|Título||Evaluation of oxidative DNA damage promoted by storage in sperm from sex-reversed rainbow trout.|
|Publication Type||Journal Article|
|Authors||Pérez-Cerezales, S, Martínez-Páramo, S, Cabrita, E, Martínez-Pastor, F, de Paz, P, Herráez, MP|
|Year of Publication||2009|
|Date Published||2009 Mar 1|
|Palavras-chave||Animals, Cryopreservation, DNA Damage, Female, Male, Semen Preservation, Spermatozoa|
Short-term storage and cryopreservation of sperm are two common procedures in aquaculture, used for routine practices in artificial insemination reproduction and gene banking, respectively. Nevertheless, both procedures cause injuries affecting sperm motility, viability, cell structure and DNA stability, which diminish reproductive success. DNA modification is considered extremely important, especially when sperm storage is carried out with gene banking purposes.
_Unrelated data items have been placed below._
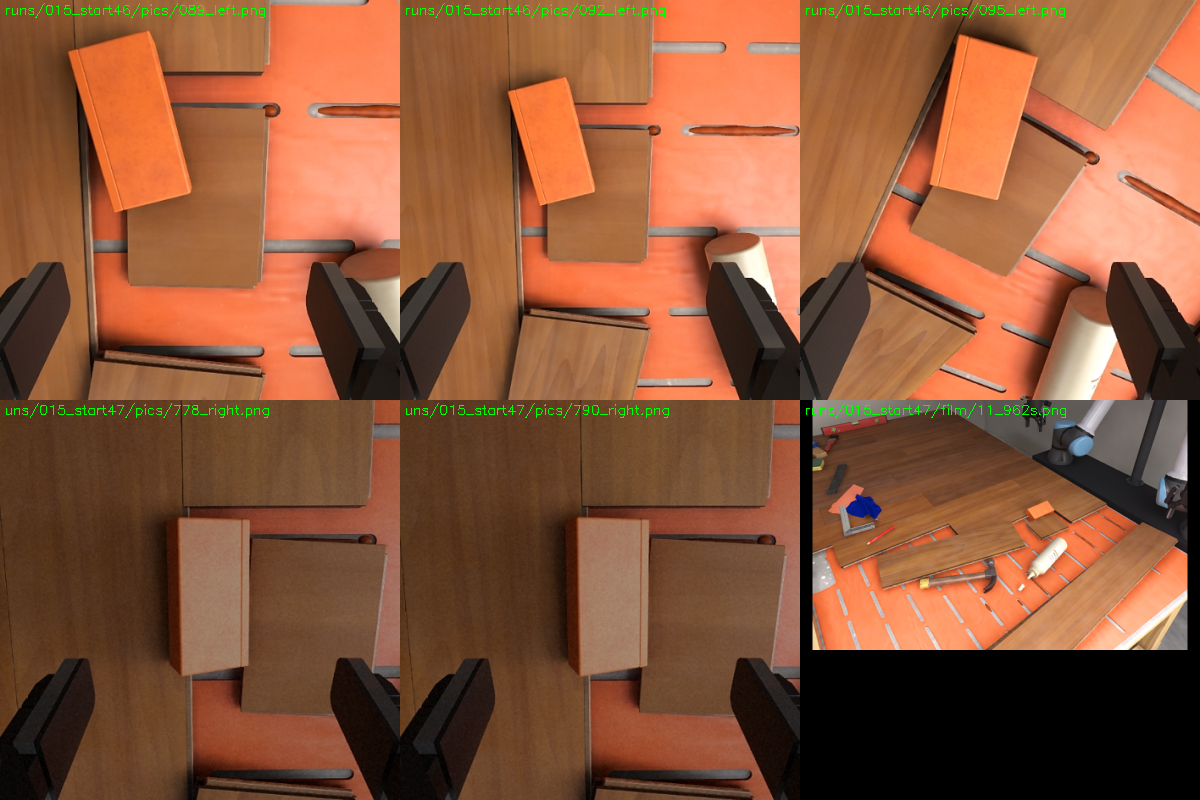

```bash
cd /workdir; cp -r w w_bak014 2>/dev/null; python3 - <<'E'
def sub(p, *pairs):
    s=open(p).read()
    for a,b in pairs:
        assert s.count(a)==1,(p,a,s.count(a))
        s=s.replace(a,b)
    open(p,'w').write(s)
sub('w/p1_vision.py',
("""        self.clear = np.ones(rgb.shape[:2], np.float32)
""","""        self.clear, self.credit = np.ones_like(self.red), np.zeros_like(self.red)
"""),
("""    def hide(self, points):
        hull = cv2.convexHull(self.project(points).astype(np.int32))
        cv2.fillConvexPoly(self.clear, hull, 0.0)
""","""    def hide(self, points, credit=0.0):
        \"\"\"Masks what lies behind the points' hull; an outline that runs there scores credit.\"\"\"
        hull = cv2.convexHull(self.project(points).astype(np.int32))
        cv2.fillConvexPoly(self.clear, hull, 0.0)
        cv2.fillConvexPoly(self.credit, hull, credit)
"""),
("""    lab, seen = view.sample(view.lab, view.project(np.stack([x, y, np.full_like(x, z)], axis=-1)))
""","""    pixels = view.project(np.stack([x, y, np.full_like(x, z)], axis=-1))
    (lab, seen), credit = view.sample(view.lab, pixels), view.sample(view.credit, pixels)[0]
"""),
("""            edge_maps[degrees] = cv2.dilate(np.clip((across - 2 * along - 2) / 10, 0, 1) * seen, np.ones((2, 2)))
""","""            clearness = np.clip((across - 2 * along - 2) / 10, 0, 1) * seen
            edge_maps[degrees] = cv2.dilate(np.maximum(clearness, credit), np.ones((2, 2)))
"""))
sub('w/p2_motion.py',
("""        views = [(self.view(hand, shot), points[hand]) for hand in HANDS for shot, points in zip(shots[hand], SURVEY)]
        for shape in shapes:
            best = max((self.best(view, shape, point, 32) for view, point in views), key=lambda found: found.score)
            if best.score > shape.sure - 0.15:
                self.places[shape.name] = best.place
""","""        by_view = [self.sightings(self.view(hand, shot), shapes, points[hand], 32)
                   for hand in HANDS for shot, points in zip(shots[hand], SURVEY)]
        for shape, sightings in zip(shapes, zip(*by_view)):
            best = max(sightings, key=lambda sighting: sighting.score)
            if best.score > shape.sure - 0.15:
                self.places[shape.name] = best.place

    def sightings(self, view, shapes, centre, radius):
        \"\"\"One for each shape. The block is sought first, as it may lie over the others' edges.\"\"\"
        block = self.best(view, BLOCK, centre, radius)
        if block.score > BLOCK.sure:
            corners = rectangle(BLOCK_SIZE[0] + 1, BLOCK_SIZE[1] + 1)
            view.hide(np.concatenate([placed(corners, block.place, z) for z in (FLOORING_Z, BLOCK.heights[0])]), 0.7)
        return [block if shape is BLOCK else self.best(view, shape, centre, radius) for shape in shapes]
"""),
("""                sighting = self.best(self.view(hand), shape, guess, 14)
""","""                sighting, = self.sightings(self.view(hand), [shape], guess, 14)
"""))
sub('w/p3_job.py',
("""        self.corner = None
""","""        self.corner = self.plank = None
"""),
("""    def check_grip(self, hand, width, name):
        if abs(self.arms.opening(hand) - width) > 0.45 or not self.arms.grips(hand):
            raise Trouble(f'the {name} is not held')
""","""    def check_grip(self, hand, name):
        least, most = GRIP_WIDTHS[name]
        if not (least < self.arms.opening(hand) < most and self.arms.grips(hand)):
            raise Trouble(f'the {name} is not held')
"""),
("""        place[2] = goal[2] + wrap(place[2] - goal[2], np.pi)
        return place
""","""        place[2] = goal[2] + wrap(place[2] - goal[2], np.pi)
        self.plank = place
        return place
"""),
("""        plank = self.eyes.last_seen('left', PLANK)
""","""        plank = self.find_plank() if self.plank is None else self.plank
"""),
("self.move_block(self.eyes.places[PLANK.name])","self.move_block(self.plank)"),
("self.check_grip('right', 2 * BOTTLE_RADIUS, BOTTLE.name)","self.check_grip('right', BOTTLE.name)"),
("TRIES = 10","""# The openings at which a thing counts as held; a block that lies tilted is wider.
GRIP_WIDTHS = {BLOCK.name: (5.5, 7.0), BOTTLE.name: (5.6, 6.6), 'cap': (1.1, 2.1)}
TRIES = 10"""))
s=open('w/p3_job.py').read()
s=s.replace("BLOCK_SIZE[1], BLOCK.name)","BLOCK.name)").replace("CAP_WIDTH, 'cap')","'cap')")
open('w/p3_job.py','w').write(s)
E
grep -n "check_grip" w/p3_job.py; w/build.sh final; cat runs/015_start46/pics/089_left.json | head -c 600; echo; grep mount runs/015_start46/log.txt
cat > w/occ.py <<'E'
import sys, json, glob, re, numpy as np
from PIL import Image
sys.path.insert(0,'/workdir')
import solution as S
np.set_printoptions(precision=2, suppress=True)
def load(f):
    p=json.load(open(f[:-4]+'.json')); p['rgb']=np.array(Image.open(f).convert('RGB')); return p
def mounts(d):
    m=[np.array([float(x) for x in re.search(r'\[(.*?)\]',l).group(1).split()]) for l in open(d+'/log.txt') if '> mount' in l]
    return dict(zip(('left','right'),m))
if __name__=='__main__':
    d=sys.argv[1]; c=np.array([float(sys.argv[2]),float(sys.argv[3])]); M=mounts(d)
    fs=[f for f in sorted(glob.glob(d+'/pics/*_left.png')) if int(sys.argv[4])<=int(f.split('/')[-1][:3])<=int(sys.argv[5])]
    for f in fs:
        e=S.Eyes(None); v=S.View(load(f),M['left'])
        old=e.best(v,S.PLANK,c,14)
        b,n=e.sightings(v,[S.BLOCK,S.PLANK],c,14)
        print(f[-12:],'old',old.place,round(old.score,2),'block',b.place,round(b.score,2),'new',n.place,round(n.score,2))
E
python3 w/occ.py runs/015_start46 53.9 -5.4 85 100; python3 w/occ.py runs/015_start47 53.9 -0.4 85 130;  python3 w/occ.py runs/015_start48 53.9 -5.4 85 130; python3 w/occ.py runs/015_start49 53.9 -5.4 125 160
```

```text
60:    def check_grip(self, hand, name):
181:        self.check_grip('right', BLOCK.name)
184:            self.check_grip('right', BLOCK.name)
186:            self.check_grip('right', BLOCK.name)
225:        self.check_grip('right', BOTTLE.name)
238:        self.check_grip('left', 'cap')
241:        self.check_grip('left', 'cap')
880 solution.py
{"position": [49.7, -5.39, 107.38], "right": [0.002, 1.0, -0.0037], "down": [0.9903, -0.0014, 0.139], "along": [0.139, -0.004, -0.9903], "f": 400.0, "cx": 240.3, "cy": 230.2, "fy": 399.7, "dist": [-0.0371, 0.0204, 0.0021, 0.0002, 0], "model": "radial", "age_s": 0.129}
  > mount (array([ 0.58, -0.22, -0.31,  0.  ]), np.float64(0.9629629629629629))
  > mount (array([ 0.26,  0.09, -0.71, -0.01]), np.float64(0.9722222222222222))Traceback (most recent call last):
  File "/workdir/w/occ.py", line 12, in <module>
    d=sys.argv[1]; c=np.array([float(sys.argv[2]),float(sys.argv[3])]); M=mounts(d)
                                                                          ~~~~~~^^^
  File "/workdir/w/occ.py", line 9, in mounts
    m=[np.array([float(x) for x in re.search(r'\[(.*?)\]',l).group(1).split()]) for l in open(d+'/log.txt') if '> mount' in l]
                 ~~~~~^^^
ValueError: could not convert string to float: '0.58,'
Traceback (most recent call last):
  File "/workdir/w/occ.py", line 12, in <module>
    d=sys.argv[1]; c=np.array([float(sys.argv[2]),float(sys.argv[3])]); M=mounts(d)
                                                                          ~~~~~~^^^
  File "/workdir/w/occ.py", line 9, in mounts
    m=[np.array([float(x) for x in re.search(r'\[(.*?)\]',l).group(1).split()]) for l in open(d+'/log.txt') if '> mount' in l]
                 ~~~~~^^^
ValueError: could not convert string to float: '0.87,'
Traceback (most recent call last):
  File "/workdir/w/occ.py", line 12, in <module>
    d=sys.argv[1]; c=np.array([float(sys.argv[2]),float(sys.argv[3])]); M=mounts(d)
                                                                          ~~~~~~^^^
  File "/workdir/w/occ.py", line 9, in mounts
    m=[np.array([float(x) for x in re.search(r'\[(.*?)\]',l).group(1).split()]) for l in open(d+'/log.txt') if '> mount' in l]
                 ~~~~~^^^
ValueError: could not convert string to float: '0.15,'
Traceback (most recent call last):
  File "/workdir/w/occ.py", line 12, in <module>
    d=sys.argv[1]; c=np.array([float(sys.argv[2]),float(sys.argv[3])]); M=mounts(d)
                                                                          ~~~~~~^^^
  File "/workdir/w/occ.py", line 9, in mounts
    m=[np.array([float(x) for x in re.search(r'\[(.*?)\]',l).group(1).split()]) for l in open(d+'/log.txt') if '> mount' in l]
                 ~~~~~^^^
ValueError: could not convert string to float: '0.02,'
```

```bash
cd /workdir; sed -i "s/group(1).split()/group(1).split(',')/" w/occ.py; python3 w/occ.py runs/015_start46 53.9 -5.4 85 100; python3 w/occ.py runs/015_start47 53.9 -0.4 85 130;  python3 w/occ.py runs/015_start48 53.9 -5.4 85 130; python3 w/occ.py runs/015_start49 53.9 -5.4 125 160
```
DNA damage caused by sperm storage is not well characterized and previous studies have reported simple and double strand breaks that have been attributed to oxidative events promoted by the generation of free radicals during storage. The objective of this study was to reveal DNA fragmentation and to explore the presence of oxidized bases that could be produced by oxidative events during short-term storage and cryopreservation in sex-reversed rainbow trout (Oncorhynchus mykiss) spermatozoa. Sperm from six males was analyzed separately. Different aliquots of the samples were stored 2h (fresh) or 5 days at 4 degrees C or were cryopreserved. Then spermatozoa were analyzed using the Comet assay, as well as combining this method with digestion with two endonucleases from Escherichia coli (Endonuclease III, that cut in oxidized cytosines, and FPG, cutting in oxidized guanosines). Both storage procedures yielded DNA fragmentation, but only short-term storage oxidative events were clearly detected, showing that oxidative processes affect guanosines rather than cytosines. Cryopreservation increases DNA fragmentation but the presence of oxidized bases was not noticed, suggesting that mechanisms other than oxidative stress could be involved in DNA fragmentation promoted by freezing.